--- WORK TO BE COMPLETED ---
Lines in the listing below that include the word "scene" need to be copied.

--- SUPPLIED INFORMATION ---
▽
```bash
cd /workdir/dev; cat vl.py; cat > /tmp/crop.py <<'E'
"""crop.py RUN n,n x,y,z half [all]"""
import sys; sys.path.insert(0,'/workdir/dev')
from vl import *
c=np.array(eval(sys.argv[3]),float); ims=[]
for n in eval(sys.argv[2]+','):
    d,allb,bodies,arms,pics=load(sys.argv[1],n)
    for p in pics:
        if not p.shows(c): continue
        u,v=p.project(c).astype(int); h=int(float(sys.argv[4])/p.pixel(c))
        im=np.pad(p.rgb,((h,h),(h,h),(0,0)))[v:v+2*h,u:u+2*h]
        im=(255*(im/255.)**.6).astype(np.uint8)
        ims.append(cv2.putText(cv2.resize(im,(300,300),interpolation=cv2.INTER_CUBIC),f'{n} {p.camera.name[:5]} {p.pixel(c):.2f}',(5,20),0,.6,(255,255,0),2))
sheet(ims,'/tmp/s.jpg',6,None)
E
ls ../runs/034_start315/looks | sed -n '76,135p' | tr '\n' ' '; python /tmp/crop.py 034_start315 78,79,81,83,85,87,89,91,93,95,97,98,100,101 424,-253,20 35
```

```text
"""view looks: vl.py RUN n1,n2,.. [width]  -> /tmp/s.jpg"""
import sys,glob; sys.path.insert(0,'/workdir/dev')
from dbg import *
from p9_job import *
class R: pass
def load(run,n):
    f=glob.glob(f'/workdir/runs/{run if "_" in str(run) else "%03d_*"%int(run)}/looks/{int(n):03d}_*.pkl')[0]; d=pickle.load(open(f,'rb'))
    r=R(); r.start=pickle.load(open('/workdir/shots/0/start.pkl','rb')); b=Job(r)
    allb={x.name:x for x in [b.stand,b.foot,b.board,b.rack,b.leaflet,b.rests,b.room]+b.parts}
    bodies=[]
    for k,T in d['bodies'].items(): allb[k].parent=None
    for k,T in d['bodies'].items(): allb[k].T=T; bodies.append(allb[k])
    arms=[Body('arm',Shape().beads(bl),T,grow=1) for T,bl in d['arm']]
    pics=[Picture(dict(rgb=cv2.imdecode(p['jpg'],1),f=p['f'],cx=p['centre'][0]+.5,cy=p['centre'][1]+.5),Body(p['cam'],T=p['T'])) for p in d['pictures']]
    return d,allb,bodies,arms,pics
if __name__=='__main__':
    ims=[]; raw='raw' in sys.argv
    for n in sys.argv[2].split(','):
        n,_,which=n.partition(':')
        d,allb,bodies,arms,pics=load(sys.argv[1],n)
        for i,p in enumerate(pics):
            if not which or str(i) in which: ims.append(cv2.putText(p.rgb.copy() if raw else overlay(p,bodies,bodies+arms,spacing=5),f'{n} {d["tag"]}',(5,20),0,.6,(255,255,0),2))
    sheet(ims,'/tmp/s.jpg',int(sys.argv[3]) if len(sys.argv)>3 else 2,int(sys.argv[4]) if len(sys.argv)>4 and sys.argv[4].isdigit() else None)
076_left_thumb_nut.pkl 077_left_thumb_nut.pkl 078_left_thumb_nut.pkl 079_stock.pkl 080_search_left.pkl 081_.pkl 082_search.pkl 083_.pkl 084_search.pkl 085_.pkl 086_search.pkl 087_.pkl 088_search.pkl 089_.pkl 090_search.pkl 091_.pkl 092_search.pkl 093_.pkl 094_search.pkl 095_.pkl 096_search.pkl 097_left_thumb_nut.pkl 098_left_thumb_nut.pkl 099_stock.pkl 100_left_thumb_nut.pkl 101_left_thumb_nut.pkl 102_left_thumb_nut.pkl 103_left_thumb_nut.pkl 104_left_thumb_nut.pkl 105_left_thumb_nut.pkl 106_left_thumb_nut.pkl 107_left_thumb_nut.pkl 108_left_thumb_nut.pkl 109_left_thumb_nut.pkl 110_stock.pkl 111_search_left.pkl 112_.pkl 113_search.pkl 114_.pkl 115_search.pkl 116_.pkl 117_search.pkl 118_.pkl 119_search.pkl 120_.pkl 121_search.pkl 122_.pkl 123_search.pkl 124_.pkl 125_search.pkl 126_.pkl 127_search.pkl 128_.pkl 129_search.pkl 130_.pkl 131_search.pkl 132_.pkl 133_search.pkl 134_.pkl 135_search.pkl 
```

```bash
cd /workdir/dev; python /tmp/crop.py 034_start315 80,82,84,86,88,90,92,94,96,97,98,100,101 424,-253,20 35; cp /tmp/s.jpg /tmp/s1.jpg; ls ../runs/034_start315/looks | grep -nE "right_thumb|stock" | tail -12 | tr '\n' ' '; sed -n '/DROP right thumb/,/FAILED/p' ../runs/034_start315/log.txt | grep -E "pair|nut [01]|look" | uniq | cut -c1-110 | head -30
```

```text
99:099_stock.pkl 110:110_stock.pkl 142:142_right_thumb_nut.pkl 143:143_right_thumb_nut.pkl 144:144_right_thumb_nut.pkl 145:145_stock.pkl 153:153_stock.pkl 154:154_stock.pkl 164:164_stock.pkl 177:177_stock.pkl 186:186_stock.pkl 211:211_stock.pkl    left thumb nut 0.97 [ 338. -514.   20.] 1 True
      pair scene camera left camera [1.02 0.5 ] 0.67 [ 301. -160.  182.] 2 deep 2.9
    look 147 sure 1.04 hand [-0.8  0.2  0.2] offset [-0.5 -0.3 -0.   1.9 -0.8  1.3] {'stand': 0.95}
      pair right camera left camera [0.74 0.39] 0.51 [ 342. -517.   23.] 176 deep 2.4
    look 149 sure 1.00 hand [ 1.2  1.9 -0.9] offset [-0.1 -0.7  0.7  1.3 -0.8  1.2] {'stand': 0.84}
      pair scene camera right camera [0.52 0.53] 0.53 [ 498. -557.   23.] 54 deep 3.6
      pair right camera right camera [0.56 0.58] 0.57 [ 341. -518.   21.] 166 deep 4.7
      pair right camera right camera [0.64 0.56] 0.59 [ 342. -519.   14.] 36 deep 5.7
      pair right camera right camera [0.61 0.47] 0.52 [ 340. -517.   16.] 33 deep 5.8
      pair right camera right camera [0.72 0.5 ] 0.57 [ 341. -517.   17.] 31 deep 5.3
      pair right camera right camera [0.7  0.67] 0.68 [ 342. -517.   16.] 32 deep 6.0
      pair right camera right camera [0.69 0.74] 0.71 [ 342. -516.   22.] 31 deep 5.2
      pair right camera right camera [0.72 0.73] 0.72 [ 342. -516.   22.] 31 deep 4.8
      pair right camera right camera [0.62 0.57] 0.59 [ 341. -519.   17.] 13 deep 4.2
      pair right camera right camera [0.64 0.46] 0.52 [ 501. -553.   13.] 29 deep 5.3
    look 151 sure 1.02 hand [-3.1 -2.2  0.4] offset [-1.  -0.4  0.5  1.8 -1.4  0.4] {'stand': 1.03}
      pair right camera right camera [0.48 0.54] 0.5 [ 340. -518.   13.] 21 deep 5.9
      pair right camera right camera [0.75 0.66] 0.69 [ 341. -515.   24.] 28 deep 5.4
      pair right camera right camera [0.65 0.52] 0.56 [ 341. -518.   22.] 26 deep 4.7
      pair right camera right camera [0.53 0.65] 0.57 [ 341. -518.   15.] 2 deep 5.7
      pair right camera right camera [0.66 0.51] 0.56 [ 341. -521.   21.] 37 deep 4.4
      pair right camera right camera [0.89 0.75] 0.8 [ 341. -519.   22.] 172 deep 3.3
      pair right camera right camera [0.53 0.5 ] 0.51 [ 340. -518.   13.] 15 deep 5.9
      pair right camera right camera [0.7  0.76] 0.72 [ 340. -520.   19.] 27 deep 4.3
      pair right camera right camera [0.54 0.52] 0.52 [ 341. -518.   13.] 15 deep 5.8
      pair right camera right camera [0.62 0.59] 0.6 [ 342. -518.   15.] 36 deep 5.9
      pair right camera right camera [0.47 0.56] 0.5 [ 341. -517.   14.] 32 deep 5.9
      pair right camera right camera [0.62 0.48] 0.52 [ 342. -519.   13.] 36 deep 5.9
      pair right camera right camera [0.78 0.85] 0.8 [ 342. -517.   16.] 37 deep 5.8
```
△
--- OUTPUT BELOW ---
      pair scene camera left camera [1.02 0.5 ] 0.67 [ 301. -160.  182.] 2 deep 2.9
      pair scene camera right camera [0.52 0.53] 0.53 [ 498. -557.   23.] 54 deep 3.6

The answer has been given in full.